Sedapkan Manggarai: Cengkerama Kuliner dan Masyarakat Labuan Bajo

By Agni Malagina, Senin, 29 Juni 2020 | 12:59 WIB
Chef Michael membuka studio virtual di rumahnya untuk berkreasi dengan resep-resepnya sembari beradptasi dengan masa pandemi. (Agni Malagina)

Nationalgeographic.co.id - “Sedapkan Manggarai” demikian slogan yang diluncurkan oleh seorang chef sekaligus praktisi kuliner asal Salatiga yang melabuhkan jiwa raganya di Labuan Bajo sejak 2016, Kabupaten Manggarai Barat, Nusa Tenggara Timur. Ia sering dipanggil dengan sebutan Chef Michael, pria yang lahir pada 1970 ini memiliki nama lengkap Michael Irawan Wahyu Agung.

Selama menghuni Labuan Bajo, dia berprinsip harus berguna untuk Labuan Bajo. Perkenalannya dengan kuliner Manggarai Barat hampir genap empat tahun. Kegemarannya mengulik resep masakan membuahkan buku mini resep kuliner Manggarai Barat—seperti nasi kolo, ute lomak, ute posok, tibu ikang, tibu manuk, manuk butuk, ikan butung, latung bombo, rumpu rampe, dan lainnya.

"Kumpulkan resepnya cukup lama, konfirmasi ulang ke Pater Terry, beliau Rektor SVD Labuan Bajo,"ujar Michael menceritakan proses pembuatan buku kumpulan resepnya bersama Dinas Pariwisata dan Kebudayaan Manggarai Barat, Kementerian Parwisata dan Ekonomi Kreatif Republik Indonesia pada tahun 2018. 

Baginya, makanan merupakan unsur kebudayaan yang paling mudah digunakan sebagai sarana berkomunikasi, bisa dinikmati dan bisa diceritakan.

Desa Wae Rebo berada di barat daya kota Ruteng, Kabupaten Manggarai, Nusa Tenggara Timur. (Lutfi Fauziah)

“Bagian dari pengalaman mengenal tempat baru,”ujar juru masak professional yang berprinsip bahwa dapur adalah pusat zona nyaman untuk keluarga.

“Kitchen is family sanctuary. Ketika kamu pulang ada masakan mama di sana,”tegasnya sambil menceritakan keinginannya memasak bersama mama-mama di Flores.

“Sedapkan Manggarai namanya. Sekarang kalau kita masuk dapur Manggarai sering temui mama-mama potong ayam dikasi masako. Saya ingin masuk dapur mama-mama dan memasak bersama mereka. Tinggal dan memasak bersama mereka, hidup bersama orang Manggarai asli, ikut ke pasar. Dari situ kita bisa belajar dan menambahkan unsur baru yang cocok untuk dimasukkan dalam elemen masakan. Misal menambah ketumbar,” tambahnya sambil menganalisa karakteristik pertumbuhan bumbu-bumbu di Manggarai Barat yang berkarakter tropical dry forest sehingga bumbu-bumbu aromatik seperti kunyit, jahe, lengkuas (tanaman tropical rain forest) sulit tumbuh di wilayah Manggarai.

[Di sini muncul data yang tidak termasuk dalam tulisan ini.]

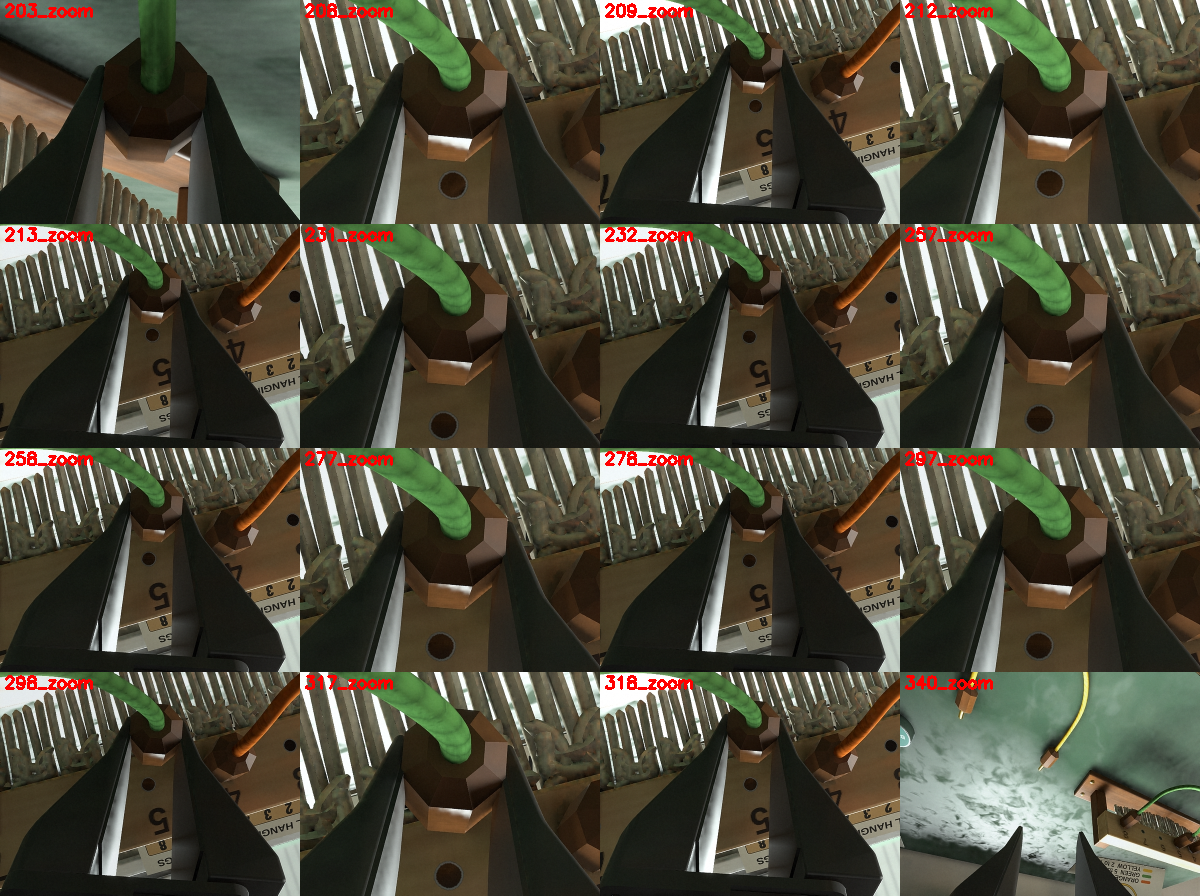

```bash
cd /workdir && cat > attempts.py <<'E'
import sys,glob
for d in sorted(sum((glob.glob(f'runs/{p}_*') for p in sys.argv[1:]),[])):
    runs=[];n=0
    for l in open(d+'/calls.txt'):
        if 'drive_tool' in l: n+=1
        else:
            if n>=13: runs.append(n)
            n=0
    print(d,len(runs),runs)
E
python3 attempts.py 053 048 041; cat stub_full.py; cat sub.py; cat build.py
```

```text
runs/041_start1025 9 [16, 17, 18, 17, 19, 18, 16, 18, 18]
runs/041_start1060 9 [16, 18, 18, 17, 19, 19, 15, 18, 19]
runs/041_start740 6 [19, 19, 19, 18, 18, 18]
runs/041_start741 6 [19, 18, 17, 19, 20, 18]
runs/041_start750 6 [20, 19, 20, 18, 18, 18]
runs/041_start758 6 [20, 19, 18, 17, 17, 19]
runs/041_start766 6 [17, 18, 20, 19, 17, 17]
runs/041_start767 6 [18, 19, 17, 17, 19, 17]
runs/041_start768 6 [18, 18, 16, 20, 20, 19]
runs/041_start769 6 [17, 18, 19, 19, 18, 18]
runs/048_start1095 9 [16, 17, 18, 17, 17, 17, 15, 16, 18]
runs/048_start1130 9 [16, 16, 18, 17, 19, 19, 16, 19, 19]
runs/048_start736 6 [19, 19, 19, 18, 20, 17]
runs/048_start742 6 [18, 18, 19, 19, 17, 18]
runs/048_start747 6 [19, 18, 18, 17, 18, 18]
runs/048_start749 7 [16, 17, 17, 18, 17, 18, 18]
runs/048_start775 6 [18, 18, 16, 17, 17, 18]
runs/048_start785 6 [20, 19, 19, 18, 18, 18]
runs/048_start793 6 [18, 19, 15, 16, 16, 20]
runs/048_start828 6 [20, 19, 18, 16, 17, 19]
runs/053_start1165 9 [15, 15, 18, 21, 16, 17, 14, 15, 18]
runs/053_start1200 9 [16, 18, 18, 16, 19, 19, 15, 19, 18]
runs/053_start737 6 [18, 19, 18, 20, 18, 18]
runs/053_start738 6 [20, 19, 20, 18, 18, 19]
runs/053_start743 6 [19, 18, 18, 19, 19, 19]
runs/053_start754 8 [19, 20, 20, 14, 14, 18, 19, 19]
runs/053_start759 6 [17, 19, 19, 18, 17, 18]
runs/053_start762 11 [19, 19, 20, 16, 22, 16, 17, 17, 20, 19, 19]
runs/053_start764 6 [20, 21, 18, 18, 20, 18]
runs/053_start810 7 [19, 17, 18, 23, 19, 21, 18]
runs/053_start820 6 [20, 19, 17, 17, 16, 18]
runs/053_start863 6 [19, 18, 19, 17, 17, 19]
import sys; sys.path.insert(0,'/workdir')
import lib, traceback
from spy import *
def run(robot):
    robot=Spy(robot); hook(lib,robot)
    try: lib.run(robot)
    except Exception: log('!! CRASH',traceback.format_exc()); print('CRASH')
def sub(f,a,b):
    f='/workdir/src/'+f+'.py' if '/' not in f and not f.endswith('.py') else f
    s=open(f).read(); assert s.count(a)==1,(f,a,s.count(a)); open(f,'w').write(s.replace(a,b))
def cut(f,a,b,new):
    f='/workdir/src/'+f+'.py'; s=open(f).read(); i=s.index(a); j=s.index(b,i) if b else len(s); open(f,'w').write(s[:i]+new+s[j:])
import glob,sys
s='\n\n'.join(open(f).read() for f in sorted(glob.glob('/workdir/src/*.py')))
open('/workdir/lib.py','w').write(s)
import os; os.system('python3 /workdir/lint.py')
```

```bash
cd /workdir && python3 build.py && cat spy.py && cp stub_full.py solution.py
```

Baca Juga: Proses Panjang Pembuatan Moke yang Jadi Simbol Persaudaraan di Flores

Ayam kampung muda yang tersaji sebagai Manuk Butuk, racikan Michael Irawan Wahyu Agung. Salah satu kuliner yang mengisahkan jati diri Manggarai, Nusa Tenggara Timur. (Michael Irawan Wahyu Agung. )

“Nanas, akan tumbuh baik di tanah karst (kapur). Percaya deh, mungkin nanas di sini terbaik di Indonesia, paling enak. Alpukat, pisang, bunga pun merah lebih merah. Flores itu karakternya, namun berbeda dengan dengan daerah vulkanik seperti Ruteng ya! Saya ingin mulai masuk ke kampung hutan mendata vegetasi bumbu setempat. Mengenal makanan dan orang Manggarai,” ujar Michael.

“Kenali dulu people, culture, baru nature untuk kenal identitas Labuan Bajo dan Manggarai, dan paling mudah dekat dengan kita adalah food bagian dari culture. Nah ini ada ikatan emosional, bagaimana belajar cara makan orang Manggarai,”ujar Michael.